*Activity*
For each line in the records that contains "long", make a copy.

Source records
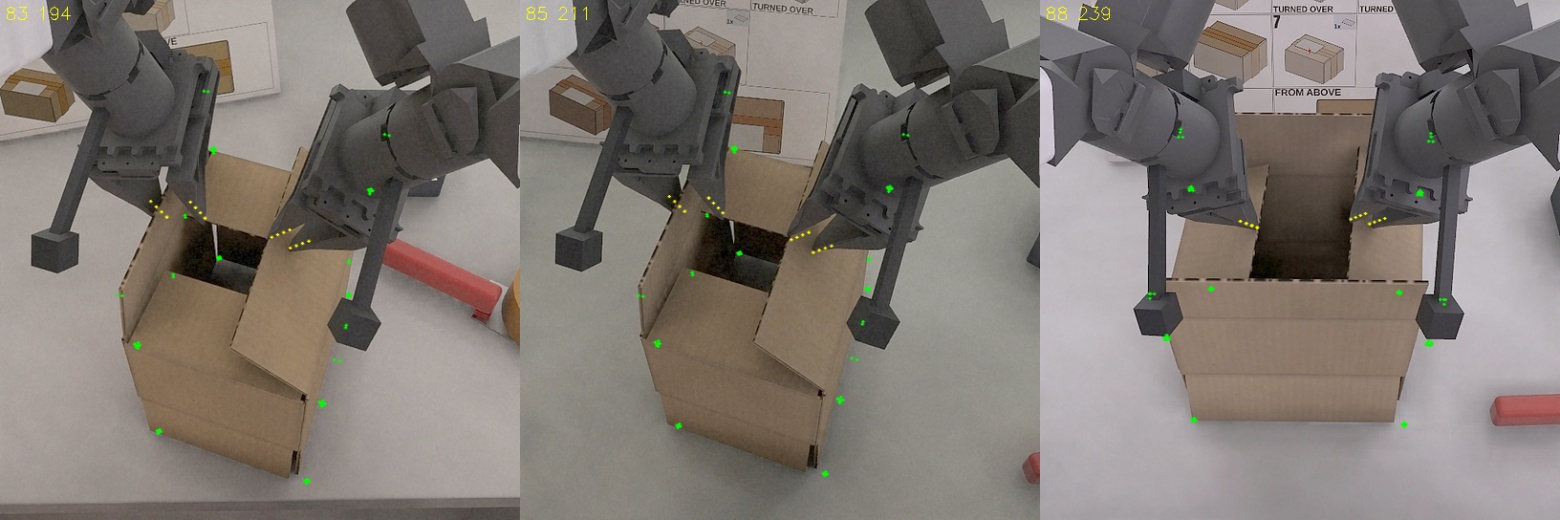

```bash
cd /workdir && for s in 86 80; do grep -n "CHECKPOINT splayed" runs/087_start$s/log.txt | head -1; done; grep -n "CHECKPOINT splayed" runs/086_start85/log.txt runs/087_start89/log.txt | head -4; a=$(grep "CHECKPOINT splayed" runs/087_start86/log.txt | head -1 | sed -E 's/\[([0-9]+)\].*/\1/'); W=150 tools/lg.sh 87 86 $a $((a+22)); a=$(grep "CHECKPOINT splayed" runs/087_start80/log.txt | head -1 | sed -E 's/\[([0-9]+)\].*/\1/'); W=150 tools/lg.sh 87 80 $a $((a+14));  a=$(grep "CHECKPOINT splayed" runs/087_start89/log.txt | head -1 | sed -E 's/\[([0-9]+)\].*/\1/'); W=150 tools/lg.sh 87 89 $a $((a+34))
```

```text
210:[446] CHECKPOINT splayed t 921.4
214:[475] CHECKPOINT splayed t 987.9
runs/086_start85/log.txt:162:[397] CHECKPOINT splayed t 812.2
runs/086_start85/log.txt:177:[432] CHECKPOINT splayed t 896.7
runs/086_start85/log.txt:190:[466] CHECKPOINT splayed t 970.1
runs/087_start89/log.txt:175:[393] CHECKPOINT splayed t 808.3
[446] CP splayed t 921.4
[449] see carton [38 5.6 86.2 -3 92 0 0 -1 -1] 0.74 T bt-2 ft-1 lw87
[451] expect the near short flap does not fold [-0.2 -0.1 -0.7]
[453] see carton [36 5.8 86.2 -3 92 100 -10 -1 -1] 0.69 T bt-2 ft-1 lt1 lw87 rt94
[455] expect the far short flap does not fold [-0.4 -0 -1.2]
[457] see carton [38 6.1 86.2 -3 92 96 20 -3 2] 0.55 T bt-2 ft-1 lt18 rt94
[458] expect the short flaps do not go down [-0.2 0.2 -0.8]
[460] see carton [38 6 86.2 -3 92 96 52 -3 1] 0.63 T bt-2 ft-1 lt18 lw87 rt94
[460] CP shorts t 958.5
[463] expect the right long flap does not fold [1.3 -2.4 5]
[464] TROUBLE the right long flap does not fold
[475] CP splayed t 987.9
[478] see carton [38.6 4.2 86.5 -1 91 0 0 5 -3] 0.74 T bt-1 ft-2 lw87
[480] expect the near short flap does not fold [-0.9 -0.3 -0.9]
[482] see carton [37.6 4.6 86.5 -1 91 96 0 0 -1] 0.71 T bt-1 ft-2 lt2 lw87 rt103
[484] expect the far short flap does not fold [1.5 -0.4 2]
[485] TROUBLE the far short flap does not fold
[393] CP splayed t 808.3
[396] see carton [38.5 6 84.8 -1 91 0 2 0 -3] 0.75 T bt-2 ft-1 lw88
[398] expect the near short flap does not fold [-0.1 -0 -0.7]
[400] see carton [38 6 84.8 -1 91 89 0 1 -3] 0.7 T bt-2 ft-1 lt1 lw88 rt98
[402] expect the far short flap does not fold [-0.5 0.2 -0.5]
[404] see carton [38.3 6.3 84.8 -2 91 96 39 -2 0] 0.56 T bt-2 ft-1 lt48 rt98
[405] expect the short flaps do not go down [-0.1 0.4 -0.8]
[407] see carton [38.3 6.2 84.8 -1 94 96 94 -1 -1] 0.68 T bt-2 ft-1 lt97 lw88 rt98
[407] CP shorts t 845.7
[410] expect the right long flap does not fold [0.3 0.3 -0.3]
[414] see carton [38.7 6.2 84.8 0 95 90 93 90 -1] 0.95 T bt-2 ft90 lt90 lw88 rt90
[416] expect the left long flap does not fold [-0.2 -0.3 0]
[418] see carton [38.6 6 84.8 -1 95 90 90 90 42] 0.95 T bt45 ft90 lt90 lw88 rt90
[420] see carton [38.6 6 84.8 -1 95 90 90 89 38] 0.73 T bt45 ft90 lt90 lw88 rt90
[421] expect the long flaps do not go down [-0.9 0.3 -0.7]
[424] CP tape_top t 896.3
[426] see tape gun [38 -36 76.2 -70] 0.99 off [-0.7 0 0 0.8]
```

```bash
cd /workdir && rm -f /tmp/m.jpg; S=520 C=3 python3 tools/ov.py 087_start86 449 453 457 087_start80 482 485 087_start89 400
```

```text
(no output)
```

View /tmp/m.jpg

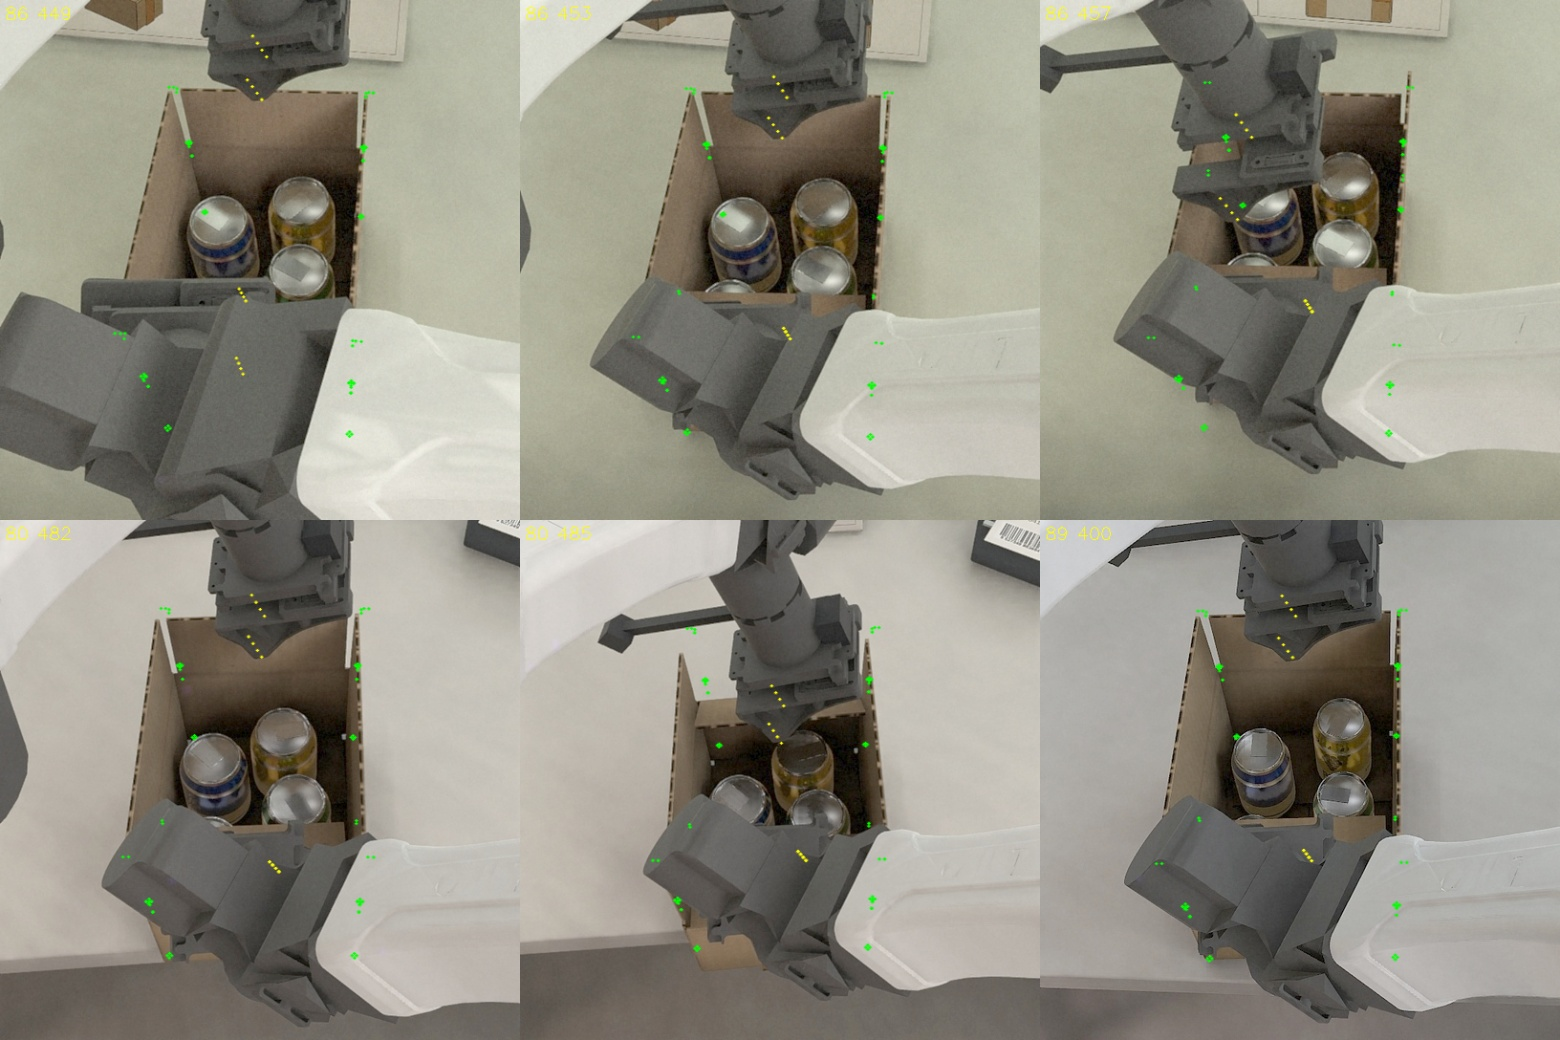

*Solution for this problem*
[463] expect the right long flap does not fold [1.3 -2.4 5]
[464] TROUBLE the right long flap does not fold
[410] expect the right long flap does not fold [0.3 0.3 -0.3]
[416] expect the left long flap does not fold [-0.2 -0.3 0]
[421] expect the long flaps do not go down [-0.9 0.3 -0.7]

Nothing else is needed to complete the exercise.